3. Radha Ballabh was the Shebait of the Temple of Thakurji Shri Vijay Gopalji situated in Johari Bazar Jaipur for the Sewa Puja of which Muati land had been granted by the Rulers of Alwar and Jaipur respectively. Radha Ballabh adopted Prem Ballabh on 10-12-41. After the death of Radha Ballabh he applied for Matmi over the Muafi land situated in the two districts. His application was opposed by the other collaterals of Radha Ballabh on the ground that his adoption had not been recognised for purposes of succession by the Rulers of Alwar and Jaipur respectively in accordance with the provisions of the Alwar Muafi Rules 1939 and the Jaipur Matmi Rules 1945.
Before final orders were passed in the case the Rajasthan Jagir Decisions and Proceedings (Validation) Act 1955 came into force under which the Board of Revenue was the competent authority to decide the case. The Commissioner of Jaipur accordingly made a recommendation to the Board of Revenue that Matmi be sanctioned in favour of Prem Ballabh petitioner on the basis of his adoption. This recommendation was not accepted by them on the ground that the adoption had not been recognised by the Rulers of Alwar and Jaipur.
4. So far as the Muafi situated in the Jaipur district was concerned the Board held that the Jaipur Matmi Rules 1945 were not retrospective. But they relied on a Full Bench decision of the Board in case No. 4/Jaipur of Section 2006 decided on 14-7-51 relating to the Matmi on the death of Rao Heeralal Muatidar of Bidarka Tehsil Lalsote (Niranjanlal v. Govind Narayan) in which it was held that according to the practice and usage prevailing even before the Matmi Rules 1945 were made every adoption required sanction of the Government and unless sanction was given the right to adopt could not prevail as against the other claimants. They were of the opinion that they were bound by that Full Bench decision.
5. As regards the Muafi situated in the Alwar district, the Board held that Rule 5 of the Alwar State Muafi Rules 1939 was applicable to the case and that as Prem Ballabh had not been adopted with the previous sanction of the Ruler, his adoption could not be recognised for purposes of succession.
6. The contention on behalf of the petitioner is that the decision of the Board is vitiated by errors apparent on the face of the record. Having heard the learned counsel for the parties, we are satisfied that the decision is liable to be quashed by this Court on a writ of 'certiorari'.
7. Taking the case of the Muafi situated in the Jaipur district we find that the Full Bench decision on which the Board relied was quashed by this Court as being without jurisdiction in D. B. Civil Writ Petition No. 666 of 1952 decided on 31-3-1955, Niranjanlal v.
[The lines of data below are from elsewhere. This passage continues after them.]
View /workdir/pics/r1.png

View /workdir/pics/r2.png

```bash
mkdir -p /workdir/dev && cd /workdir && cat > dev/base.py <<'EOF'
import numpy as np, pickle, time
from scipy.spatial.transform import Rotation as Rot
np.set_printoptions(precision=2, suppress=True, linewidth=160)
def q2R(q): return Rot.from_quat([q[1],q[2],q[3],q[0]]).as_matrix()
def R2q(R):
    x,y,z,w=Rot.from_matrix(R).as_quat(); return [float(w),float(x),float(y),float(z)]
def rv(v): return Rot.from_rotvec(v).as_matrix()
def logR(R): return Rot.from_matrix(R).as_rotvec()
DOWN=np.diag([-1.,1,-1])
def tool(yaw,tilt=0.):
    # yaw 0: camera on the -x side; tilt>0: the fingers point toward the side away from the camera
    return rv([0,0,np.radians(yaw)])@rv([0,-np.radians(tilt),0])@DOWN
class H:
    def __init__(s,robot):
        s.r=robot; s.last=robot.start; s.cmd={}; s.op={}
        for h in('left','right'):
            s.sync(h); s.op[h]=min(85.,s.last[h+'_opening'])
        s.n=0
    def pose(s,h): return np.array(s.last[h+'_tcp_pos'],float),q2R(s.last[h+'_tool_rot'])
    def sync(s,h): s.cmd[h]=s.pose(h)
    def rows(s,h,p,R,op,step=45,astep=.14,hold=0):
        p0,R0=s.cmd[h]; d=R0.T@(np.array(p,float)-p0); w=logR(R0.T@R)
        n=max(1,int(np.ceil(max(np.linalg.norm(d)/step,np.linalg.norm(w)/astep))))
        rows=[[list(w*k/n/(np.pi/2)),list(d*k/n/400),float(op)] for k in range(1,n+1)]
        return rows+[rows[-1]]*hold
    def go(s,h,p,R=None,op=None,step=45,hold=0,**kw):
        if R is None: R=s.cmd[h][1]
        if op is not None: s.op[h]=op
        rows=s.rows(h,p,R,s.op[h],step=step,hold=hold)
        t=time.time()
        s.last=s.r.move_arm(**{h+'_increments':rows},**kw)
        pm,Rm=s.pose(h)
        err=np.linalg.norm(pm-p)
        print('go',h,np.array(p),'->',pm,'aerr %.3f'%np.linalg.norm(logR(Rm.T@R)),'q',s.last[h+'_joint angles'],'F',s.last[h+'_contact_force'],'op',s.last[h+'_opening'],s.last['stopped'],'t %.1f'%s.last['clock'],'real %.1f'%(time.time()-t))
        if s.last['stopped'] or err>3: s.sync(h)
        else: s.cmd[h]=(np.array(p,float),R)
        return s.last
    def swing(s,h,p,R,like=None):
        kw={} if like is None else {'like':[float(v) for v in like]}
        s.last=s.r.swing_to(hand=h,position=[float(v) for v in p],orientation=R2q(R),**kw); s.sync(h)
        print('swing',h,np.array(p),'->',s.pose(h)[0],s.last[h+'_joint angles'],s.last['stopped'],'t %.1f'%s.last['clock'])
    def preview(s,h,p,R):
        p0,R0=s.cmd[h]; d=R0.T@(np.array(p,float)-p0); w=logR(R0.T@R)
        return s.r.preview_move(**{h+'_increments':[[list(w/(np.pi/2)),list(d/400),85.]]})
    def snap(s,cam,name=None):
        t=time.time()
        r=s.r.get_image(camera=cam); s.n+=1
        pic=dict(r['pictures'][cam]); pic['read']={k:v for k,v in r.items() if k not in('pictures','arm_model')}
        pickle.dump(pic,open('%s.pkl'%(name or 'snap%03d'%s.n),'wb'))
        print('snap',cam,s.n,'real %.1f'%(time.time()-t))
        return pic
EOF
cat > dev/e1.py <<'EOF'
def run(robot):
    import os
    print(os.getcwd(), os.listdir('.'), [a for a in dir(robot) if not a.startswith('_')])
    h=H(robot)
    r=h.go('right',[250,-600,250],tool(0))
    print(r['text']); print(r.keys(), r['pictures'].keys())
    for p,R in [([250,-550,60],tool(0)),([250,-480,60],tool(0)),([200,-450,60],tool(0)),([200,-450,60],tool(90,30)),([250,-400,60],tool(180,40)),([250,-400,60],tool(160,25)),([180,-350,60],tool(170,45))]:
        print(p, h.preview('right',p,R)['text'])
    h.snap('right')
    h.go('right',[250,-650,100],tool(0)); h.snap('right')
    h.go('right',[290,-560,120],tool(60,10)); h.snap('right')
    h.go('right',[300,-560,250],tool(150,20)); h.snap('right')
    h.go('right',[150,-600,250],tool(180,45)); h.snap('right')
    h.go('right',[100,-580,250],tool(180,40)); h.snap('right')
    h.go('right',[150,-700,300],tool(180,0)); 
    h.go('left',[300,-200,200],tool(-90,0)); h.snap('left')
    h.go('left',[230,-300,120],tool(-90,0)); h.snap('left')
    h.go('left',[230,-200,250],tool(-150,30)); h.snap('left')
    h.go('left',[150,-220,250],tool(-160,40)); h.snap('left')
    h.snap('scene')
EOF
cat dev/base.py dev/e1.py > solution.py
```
Govind Narain. The Board consequently erred in regarding that decision as binding on them.
8. We have examined the above Full Bench decision of the Board. Not a single instance was cited in it in which it might have been held that previous sanction of the Ruler was necessary before a grantee could take a son in adoption. Nor was any such instance brought to our notice by the learned Advocate General.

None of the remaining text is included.